According to an extant inscription on the mihrab mosque was constructed by a general of emperor Babur, Mir Hindu Beg, by 6 December 1526, following orders of Babur.[1][7][8] Thus the mosque was finished seven months after the Battle of Panipat in which Babur conquered Delhi from Ibrahim Lodi.[7]
Both Ram Nath and Catherine Asher, scholars of Mughal architecture, doubt that Babur had any personal involvement.[1][7] Asher suggests that the inscription might have merely alluded to Babur's permission to regional governors to construct mosques in newly gained territories, and calls it a "non-imperial mosque" as opposed to the Panipat mosque which was constructed by Babur himself.[1] Nath believes that Beg might have refurbished an older Lodi-era mosque.[7]
Architecture
The mosque is situated atop the highest hillock in Sambhal, in muhalla Kot, the fortified old town.[9] A gate-complex on the east opens to a rectangular courtyard with a well and an ablution tank.[3][1]
The courtyard leads to the rectangular prayer chamber with a square-shaped central bay. It is covered by a dome, supported by stalactite pendentives, topped by a kalashapinnacle. On each side of the central chamber, there is a three-bayed double-aisled arcades, accessible by doorways. The side wings are covered by low flat domes.[3][1][2]
A peculiar feature of the mosque is the presence of two small rectangular chambers behind the qibla wall of the central chamber. These rear chambers open to the side wings.[10] The exterior walls of the feature are flanked with large octagonal towers.[10]
Scholars have noted a high degree of similarity with the Sharqi architecture of Jaunpur, especially in the usage of stone-masonry—covered in plaster—as the chief building material and the use of iwans; Catherine Asher suggests a reliance on local artisans.[3][1]John Burton-Page, a scholar of Indian architecture, notes the mosque to be imposing but "utterly undistinguished" in architectural novelty.[11]
Inscriptions on the mihrab attest to repairs undertaken in 1625–26 and 1656–57; in the former, the mosque was referred to as an "old mosque".[12] Records of the mosque-keeper include a confirmation of the office in 1689 and multiple revenue-grants towards the maintenance of the mosque across the eighteenth century.[13]
Two inscriptions above the outer and inner arches of the central chamber record restorations effected by local Muslims about 1845.[14]
Claims of converted Hindu temple
Abul Fazl, the court chronicler of emperor Akbar, recorded in A'in-i-Akbari that Sambhal had a temple called Hari Mandal (Vishnu temple).
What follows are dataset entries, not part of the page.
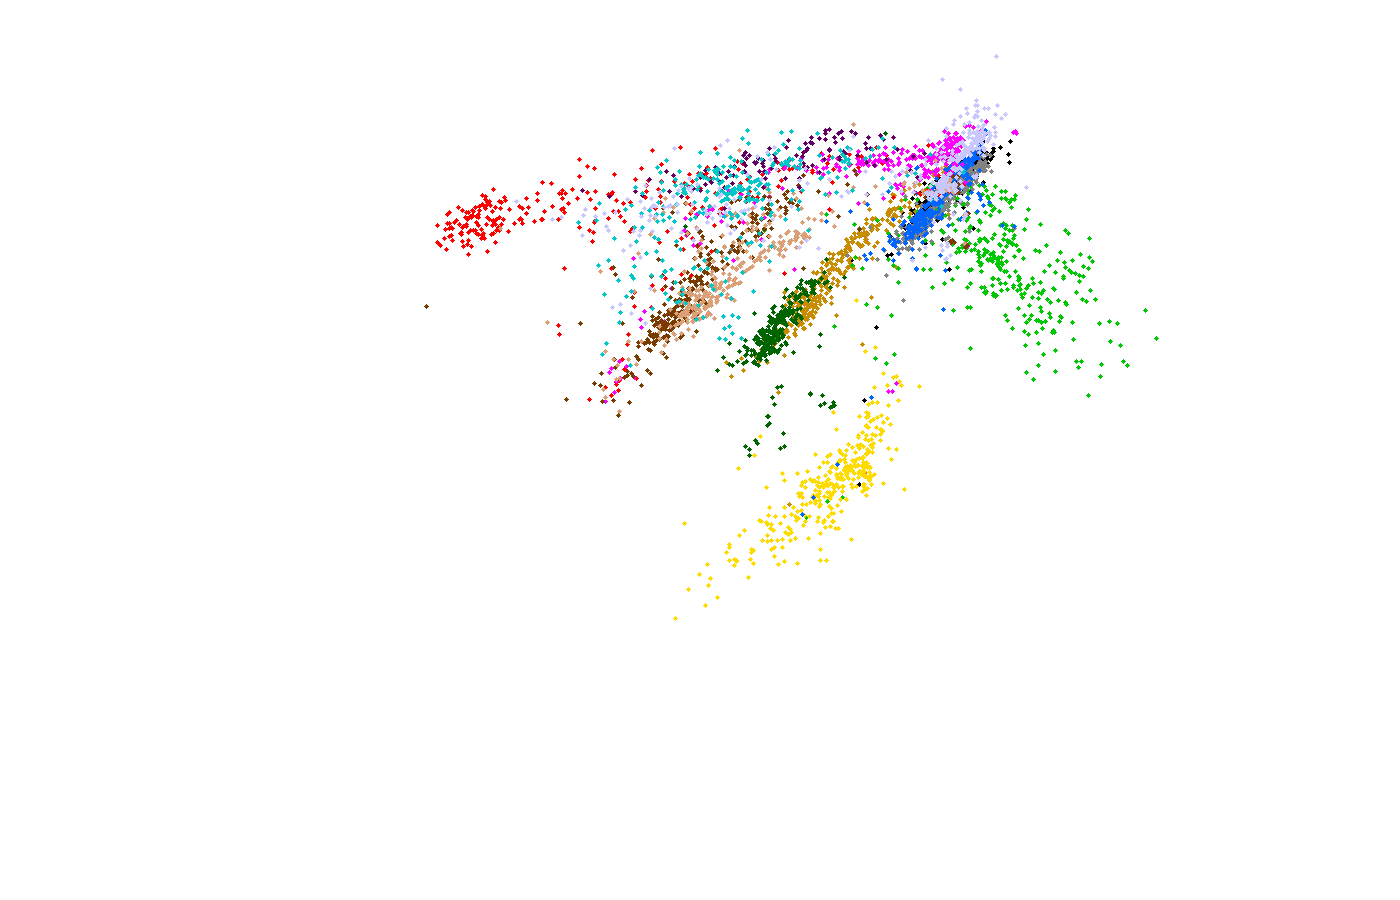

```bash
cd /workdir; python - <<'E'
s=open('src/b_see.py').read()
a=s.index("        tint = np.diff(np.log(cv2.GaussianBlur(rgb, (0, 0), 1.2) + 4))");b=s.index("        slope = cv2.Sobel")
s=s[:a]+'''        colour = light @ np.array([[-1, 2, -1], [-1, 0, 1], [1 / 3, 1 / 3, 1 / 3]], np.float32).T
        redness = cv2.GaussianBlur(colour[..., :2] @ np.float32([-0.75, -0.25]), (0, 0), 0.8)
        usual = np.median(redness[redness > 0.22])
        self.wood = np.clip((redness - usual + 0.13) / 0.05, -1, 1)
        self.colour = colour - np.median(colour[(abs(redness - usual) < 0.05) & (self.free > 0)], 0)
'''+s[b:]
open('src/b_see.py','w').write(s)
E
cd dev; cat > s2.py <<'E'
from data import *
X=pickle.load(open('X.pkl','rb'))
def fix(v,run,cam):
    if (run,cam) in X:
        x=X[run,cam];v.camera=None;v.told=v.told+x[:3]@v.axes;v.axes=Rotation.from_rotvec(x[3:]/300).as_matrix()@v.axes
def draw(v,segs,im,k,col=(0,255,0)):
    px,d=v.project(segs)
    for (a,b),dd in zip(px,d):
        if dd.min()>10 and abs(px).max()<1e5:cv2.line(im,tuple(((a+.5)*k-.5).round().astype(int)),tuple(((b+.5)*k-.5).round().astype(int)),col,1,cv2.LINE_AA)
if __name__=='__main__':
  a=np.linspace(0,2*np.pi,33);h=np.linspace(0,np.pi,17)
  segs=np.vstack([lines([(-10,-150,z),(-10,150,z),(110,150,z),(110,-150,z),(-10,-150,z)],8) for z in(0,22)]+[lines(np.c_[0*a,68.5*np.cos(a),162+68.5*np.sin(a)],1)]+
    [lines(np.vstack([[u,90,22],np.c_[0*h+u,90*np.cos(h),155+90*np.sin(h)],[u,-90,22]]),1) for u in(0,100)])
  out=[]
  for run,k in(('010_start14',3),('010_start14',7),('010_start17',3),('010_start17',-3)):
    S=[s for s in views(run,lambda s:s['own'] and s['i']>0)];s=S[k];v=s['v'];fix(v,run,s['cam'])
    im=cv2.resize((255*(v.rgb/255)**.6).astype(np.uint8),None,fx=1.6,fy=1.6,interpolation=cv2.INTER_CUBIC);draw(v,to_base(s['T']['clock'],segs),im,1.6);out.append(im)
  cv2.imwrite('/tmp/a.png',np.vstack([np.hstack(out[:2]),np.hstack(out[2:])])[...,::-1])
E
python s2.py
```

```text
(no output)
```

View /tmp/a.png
The tenth of avatar of Vishnu, called Kalki, was believed to appear among the descendants of the Brahmin priest of that temple.[15] Other scholars of Mughal court have also written about the temple, using names such as Har Mandir,[16]
and Har Mandil.[17]
These narrations are in line with Hindu religious texts.[18][19][a]
In 1745, Ānand Rām Mukhliṣ, a Hindu scholar and official of the Mughal court, toured Sambhal and recorded the claim that Hari Mandal had been converted into a mosque.[22][23]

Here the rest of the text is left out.